Consecutive patients with SSc and PH-ILD (n = 47) or PAH (n = 50) confirmed by right-sided heart catheterization were included in a cross-sectional analysis. PH was classified as mild (mean pulmonary arterial pressure [mPAP] ≤ 35 mm Hg) or moderate to severe (mPAP > 35 mm Hg).

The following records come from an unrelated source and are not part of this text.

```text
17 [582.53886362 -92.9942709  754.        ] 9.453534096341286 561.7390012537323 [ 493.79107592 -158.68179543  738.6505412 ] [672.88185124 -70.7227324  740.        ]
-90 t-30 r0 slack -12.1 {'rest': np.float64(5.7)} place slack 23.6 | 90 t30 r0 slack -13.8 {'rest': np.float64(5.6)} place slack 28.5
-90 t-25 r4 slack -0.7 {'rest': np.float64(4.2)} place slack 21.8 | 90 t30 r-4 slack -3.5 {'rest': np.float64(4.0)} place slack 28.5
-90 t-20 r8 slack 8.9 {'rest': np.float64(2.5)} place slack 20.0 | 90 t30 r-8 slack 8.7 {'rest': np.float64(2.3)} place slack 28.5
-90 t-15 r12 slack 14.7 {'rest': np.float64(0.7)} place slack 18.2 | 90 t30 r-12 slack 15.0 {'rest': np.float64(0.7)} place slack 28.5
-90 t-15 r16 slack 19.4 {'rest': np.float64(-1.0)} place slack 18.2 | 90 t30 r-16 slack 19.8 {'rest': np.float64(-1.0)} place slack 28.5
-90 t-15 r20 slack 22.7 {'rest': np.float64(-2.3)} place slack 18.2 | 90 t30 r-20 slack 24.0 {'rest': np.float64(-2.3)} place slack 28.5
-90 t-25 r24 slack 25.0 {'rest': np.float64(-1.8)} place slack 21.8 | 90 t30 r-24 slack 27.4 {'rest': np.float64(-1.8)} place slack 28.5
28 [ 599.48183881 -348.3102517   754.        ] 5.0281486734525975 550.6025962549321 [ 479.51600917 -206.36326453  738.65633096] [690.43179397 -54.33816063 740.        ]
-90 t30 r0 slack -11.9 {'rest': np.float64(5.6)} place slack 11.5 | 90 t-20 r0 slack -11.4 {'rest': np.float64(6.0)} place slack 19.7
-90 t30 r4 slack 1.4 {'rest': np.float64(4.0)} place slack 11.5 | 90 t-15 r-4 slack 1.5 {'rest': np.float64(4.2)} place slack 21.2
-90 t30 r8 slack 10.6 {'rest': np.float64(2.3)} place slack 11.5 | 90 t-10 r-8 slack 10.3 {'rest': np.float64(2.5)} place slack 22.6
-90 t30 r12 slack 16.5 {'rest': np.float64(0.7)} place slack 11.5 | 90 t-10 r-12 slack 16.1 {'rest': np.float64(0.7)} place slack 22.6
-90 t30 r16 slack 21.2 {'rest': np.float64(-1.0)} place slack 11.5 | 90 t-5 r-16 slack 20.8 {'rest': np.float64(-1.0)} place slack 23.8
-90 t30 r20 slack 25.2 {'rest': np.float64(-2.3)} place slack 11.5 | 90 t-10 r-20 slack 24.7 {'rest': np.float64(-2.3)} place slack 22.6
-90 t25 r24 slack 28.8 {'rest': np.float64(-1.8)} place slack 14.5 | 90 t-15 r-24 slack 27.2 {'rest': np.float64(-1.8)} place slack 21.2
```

As compared with patients with PAH, subjects with PH-ILD were younger, were more frequently men with a history of smoking, had more frequently diffuse SSc, less frequently anticentromere antibodies, and a lower FVC/diffusing capacity of lung for carbon monoxide (DLCO) ratio. They had a worse prognosis than patients with PAH (3-year survival of 47% vs 71%, respectively; P = .07). Patients with mild PH-ILD had similar poor outcomes when compared with those with moderate to severe PH-ILD. Pericardial effusion (hazard ratio [HR], 2.44; P = .04) and lower DLCO (HR, 0.96; P = .01) were the only independent factors predictive of a poor survival in the PH-ILD group.
Patients with SSc with PH-ILD had a different phenotype and a worse prognosis than those with SSc and PAH. Lower DLCO and presence of pericardial effusion were predictive of a poor outcome in PH-ILD, whereas mPAP seemed to have no prognostic significance.